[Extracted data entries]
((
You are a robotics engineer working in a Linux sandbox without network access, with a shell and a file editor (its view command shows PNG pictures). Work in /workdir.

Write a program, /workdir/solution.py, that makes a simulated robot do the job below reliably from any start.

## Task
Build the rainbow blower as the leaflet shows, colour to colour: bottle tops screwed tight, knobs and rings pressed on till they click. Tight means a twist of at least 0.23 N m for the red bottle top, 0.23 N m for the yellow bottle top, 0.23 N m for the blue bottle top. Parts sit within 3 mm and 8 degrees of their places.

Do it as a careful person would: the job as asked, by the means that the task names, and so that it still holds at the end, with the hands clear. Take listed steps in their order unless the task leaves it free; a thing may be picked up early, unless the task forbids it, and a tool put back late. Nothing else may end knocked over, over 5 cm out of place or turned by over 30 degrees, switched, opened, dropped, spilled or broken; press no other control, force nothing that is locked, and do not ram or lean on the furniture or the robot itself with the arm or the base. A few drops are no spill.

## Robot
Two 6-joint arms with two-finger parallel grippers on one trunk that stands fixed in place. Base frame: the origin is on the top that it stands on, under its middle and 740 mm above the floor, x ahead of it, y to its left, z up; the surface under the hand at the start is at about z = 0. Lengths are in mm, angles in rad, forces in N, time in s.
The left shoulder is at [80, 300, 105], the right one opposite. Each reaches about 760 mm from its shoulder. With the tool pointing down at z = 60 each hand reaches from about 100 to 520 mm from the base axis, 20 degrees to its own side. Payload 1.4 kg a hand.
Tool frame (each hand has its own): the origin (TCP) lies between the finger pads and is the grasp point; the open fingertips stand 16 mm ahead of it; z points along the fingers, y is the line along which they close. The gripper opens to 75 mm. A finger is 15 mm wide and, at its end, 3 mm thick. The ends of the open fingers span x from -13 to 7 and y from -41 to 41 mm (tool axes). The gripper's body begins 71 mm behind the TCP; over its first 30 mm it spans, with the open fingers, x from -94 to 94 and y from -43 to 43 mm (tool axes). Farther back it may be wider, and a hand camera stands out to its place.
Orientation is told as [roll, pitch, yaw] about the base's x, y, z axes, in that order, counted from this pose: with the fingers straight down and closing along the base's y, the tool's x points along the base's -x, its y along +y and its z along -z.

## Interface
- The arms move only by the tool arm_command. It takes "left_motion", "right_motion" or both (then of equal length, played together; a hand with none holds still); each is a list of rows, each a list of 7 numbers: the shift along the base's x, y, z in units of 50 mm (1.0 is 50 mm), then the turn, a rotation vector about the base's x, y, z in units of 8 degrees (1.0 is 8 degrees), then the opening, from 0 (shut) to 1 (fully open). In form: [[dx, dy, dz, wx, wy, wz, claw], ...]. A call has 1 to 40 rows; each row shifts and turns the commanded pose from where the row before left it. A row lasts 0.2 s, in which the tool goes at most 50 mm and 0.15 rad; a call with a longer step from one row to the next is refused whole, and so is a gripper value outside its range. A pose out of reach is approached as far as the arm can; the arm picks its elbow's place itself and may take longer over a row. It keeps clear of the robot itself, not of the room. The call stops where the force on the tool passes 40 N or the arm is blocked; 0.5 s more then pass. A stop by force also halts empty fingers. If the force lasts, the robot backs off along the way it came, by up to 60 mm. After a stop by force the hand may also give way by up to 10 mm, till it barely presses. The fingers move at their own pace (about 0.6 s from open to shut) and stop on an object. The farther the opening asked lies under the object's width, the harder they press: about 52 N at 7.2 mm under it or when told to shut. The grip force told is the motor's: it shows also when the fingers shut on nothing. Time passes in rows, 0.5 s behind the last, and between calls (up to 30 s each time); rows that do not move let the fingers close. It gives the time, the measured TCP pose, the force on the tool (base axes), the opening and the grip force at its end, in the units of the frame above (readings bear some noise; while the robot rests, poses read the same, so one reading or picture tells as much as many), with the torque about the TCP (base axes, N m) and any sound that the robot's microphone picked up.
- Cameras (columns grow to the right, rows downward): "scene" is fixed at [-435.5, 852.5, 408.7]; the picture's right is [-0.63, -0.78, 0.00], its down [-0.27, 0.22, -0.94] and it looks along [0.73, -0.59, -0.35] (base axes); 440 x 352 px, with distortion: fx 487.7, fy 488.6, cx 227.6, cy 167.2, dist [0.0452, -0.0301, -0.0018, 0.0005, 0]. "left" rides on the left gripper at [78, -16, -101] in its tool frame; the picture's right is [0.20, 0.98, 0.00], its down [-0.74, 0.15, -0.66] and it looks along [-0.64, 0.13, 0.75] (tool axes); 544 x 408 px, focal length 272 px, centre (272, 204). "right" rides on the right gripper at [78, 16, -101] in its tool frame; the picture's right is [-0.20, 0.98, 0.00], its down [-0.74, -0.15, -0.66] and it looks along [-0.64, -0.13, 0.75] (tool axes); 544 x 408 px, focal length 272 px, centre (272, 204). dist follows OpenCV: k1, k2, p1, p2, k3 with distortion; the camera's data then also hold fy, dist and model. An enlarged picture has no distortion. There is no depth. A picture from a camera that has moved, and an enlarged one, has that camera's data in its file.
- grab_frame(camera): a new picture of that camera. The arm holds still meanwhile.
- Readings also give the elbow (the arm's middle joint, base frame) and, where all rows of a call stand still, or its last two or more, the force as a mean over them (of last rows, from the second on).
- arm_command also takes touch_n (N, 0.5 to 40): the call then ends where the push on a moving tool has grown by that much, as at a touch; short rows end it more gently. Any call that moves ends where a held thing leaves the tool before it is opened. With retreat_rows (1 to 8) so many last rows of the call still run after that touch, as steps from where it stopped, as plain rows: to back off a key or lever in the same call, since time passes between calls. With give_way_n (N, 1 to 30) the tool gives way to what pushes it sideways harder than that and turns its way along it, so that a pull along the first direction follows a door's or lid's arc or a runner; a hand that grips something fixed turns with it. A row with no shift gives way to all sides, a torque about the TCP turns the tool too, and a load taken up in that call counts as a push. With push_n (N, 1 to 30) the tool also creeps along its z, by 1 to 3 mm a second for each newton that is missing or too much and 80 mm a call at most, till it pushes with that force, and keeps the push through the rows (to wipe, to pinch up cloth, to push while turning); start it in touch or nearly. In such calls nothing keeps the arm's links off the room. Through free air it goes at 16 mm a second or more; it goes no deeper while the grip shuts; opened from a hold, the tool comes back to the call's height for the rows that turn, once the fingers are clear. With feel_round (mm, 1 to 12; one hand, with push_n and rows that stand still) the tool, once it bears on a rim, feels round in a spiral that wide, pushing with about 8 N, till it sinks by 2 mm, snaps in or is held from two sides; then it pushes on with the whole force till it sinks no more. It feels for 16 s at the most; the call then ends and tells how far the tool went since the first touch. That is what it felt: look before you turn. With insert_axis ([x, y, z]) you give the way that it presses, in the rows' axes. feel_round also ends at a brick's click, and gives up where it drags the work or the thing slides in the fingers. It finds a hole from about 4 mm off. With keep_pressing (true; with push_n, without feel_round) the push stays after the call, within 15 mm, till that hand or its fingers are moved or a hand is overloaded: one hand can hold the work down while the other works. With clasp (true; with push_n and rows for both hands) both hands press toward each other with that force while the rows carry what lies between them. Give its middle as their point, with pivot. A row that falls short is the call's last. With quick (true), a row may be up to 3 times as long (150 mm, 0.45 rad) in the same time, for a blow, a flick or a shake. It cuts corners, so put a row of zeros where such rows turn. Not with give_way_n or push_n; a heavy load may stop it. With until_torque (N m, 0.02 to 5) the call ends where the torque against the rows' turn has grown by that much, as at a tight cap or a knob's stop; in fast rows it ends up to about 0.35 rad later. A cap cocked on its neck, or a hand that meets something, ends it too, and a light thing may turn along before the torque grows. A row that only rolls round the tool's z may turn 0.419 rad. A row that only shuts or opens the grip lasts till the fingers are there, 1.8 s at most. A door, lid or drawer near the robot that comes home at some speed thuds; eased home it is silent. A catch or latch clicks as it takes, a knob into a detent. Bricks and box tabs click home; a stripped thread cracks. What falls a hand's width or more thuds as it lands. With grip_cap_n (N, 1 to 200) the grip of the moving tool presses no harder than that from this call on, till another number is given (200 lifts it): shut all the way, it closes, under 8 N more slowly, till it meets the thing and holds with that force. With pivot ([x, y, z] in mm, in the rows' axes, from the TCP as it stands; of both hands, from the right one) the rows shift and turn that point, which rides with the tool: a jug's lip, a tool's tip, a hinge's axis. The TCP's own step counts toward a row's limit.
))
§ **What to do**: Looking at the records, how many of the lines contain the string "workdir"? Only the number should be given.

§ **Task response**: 2